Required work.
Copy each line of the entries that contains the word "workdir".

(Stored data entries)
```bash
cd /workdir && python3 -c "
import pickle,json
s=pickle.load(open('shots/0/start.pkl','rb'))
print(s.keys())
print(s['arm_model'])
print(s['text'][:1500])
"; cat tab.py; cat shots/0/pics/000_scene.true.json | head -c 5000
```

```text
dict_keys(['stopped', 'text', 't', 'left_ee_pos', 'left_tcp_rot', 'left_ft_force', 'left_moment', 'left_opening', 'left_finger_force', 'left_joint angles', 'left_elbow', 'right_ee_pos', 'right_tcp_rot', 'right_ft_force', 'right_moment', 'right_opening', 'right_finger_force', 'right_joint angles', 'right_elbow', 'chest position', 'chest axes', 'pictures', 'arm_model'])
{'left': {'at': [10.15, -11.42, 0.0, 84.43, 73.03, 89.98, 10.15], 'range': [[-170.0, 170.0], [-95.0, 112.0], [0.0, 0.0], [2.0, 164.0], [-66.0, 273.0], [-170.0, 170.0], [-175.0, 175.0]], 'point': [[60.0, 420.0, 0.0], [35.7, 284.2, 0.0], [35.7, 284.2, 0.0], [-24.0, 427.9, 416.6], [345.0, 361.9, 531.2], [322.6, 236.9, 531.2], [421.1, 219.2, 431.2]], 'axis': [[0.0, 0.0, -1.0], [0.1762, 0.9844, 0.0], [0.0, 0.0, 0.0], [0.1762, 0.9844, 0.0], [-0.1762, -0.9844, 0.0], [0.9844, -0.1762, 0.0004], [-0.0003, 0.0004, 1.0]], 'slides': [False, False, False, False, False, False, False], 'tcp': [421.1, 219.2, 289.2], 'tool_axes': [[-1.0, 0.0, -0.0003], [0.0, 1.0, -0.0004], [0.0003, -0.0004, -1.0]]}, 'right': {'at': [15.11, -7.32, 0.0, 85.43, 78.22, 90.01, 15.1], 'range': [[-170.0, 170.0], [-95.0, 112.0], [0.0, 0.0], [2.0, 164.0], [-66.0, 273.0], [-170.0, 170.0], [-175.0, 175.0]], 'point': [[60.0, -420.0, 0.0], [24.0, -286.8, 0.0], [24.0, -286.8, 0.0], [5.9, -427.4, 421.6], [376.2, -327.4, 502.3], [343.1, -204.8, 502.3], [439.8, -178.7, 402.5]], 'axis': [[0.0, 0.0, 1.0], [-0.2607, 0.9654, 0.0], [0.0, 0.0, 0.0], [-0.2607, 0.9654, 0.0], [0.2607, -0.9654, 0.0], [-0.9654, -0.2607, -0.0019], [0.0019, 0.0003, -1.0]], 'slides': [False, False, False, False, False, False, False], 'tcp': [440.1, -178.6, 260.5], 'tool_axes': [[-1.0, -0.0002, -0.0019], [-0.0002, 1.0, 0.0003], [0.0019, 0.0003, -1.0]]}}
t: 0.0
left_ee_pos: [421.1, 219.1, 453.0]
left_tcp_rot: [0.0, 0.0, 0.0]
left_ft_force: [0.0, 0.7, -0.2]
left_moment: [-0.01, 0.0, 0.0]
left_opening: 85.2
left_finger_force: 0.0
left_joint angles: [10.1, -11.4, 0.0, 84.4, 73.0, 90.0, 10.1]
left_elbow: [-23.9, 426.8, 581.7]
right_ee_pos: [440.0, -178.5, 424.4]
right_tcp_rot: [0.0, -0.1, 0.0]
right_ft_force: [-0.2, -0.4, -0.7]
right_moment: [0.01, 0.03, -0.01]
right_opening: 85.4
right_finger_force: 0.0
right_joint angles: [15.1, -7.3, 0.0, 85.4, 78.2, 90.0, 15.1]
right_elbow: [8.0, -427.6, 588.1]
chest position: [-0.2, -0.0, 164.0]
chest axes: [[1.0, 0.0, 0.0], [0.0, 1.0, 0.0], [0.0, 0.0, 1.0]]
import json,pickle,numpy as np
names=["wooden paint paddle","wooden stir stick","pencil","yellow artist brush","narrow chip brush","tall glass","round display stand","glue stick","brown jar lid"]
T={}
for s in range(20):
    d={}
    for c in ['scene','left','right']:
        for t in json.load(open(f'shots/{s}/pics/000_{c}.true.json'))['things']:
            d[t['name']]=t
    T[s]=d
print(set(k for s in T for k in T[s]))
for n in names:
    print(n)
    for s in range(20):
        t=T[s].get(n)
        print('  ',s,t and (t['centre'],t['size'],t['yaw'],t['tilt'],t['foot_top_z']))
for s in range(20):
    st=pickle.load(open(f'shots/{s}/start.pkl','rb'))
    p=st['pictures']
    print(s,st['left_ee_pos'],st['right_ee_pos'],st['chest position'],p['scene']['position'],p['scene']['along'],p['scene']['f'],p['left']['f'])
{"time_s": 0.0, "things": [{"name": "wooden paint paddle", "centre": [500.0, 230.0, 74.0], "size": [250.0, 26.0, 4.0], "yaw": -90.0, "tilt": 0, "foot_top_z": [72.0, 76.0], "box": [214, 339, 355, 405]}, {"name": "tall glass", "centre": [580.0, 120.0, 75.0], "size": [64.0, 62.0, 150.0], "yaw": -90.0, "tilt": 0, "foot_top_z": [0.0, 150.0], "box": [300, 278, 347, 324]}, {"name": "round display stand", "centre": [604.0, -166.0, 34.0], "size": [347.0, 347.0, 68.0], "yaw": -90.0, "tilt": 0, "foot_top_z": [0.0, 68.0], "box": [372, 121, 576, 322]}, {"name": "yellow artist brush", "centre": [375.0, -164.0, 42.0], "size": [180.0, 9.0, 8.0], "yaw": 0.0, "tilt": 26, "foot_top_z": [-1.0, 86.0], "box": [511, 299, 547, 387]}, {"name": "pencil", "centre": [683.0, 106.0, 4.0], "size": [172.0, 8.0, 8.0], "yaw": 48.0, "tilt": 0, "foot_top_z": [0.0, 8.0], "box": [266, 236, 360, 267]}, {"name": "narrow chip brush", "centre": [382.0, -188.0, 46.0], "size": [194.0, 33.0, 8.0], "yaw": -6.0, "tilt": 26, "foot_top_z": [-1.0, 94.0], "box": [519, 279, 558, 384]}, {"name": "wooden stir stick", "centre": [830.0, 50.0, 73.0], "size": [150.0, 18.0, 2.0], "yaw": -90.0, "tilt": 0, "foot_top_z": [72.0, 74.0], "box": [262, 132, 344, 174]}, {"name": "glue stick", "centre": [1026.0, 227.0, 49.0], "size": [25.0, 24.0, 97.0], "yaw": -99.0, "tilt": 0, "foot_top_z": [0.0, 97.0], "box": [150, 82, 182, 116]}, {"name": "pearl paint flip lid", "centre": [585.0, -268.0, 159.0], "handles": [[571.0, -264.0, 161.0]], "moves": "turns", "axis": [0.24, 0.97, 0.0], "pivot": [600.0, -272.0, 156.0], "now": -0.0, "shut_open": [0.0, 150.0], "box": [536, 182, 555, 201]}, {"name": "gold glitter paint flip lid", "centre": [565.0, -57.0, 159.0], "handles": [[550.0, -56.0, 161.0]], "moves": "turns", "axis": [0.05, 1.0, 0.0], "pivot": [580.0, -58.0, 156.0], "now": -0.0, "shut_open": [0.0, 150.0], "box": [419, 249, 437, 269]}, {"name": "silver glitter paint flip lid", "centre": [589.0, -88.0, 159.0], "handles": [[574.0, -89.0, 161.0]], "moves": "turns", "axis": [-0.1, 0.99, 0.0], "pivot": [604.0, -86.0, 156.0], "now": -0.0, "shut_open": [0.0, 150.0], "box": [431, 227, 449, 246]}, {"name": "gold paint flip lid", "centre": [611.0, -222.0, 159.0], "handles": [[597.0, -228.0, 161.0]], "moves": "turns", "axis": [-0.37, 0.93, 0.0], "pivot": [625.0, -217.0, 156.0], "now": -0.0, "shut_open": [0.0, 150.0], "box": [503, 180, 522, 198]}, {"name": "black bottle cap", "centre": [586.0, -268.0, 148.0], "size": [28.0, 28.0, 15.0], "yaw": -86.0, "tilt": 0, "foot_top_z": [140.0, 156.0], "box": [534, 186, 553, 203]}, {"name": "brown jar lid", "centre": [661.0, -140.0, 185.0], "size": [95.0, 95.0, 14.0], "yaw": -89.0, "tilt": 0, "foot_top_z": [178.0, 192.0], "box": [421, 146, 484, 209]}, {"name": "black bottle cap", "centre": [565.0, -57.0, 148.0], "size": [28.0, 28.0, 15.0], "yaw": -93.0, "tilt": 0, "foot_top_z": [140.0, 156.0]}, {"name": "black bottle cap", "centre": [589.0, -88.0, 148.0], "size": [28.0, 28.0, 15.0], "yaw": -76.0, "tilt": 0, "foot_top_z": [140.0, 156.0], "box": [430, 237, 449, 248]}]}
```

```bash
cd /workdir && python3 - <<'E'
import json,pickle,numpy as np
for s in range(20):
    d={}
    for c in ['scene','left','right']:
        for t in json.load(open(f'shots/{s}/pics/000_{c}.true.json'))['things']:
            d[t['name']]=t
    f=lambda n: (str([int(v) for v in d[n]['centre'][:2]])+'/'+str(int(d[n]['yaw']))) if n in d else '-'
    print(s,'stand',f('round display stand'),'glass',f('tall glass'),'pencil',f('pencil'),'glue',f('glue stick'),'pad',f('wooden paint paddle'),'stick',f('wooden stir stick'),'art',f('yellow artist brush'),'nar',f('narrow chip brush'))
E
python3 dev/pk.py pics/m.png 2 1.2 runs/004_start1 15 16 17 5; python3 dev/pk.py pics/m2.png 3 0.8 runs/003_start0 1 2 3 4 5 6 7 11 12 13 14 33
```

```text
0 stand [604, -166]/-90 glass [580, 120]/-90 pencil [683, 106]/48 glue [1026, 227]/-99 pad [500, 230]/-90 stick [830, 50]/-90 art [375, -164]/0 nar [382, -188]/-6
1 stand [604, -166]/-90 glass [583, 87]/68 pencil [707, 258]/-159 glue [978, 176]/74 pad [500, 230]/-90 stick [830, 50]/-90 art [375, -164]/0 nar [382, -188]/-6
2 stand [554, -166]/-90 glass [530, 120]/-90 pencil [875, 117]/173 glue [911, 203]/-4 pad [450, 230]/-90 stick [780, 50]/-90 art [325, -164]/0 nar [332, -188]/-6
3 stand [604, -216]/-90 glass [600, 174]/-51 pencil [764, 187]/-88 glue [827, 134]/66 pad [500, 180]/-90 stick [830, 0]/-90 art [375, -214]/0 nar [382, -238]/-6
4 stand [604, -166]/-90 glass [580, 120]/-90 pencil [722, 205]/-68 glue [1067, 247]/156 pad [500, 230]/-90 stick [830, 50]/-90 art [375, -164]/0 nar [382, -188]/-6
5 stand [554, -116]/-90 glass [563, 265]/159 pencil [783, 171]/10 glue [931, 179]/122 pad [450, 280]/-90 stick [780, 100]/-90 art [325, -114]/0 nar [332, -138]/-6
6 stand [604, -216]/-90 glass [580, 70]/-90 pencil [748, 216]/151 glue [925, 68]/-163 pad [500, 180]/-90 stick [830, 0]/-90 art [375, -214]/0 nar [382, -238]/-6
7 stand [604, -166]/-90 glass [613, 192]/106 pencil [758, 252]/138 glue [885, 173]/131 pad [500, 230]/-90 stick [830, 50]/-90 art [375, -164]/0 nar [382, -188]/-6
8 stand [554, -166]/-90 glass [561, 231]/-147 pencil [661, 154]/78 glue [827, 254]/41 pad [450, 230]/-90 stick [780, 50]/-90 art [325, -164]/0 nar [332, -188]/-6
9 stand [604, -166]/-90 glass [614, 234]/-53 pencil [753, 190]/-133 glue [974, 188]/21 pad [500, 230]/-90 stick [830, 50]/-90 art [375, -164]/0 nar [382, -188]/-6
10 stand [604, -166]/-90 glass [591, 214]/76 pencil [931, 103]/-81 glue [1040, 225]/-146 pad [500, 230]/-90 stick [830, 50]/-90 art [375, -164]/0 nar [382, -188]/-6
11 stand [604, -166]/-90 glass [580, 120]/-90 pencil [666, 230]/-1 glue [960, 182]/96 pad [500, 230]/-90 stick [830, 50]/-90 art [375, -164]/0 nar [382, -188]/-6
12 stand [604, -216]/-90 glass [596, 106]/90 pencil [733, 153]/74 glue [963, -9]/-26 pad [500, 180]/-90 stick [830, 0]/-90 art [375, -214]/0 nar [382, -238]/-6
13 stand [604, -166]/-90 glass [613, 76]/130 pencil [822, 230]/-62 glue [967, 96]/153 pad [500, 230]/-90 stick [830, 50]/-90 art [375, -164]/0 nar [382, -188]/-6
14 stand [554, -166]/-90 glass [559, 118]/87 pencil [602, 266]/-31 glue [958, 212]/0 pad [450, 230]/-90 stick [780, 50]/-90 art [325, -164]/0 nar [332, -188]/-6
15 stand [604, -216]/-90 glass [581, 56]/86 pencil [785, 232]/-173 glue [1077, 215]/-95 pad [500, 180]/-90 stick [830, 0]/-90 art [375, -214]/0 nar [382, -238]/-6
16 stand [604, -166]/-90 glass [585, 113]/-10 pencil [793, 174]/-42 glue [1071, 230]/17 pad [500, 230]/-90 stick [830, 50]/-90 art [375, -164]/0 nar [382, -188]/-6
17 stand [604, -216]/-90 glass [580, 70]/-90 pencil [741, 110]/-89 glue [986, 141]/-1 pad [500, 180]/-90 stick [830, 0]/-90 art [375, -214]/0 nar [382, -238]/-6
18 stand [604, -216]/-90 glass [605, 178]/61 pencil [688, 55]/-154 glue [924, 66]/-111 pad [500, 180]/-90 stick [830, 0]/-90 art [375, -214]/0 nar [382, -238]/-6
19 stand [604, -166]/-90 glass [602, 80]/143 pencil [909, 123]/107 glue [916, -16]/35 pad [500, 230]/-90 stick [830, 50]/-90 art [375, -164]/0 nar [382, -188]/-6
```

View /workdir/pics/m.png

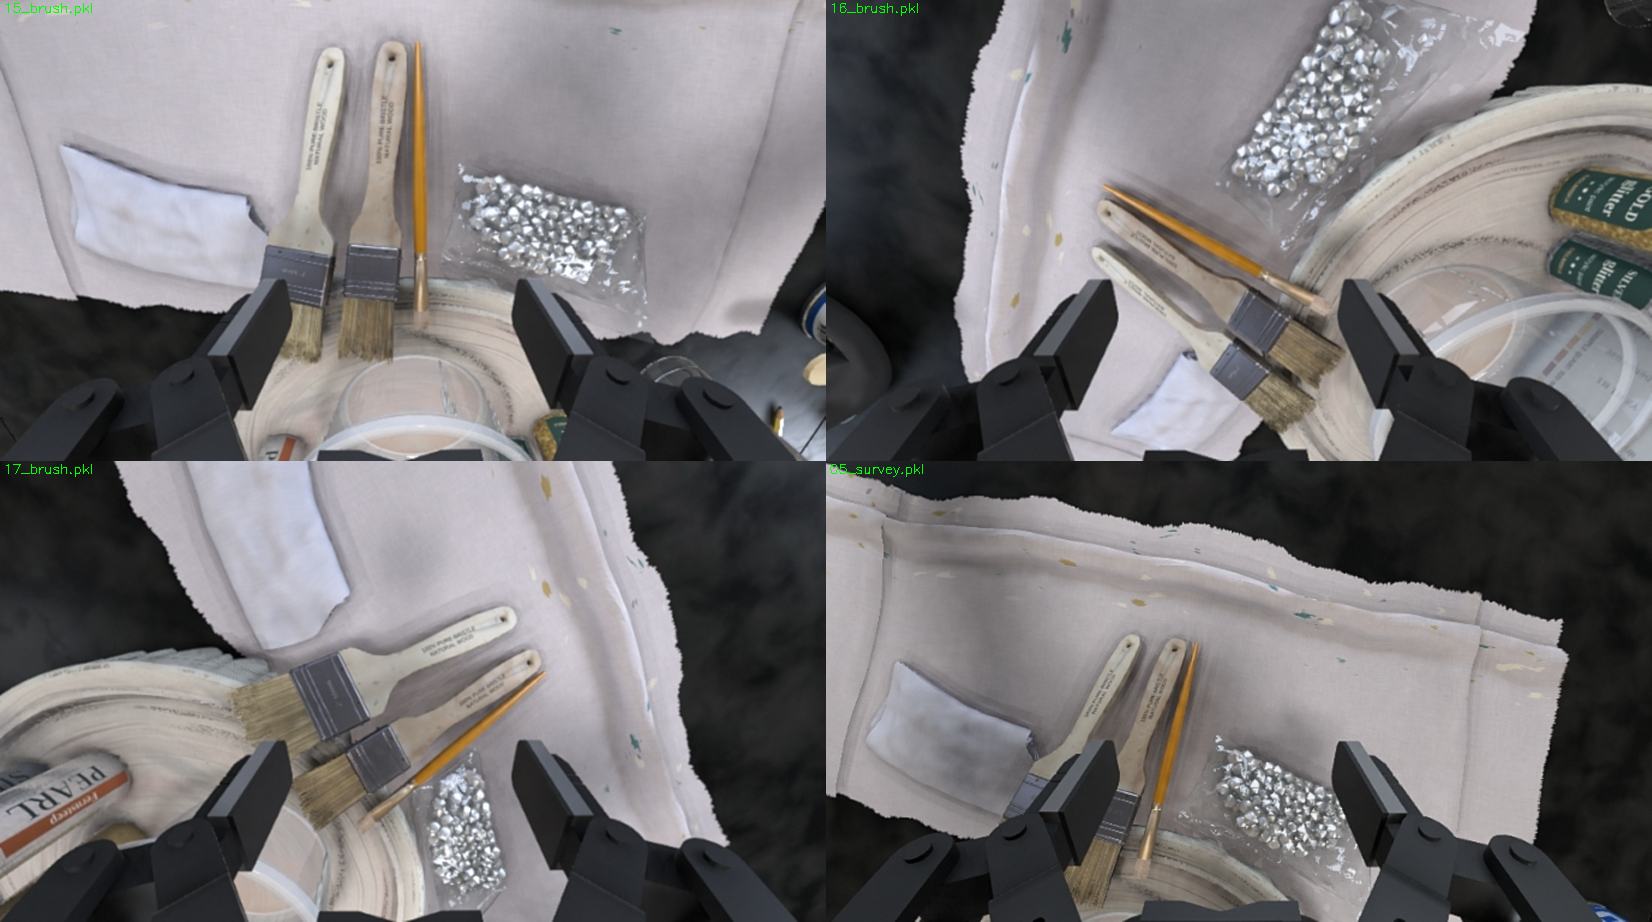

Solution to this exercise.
cd /workdir && python3 -c "
cd /workdir && python3 - <<'E'
View /workdir/pics/m.png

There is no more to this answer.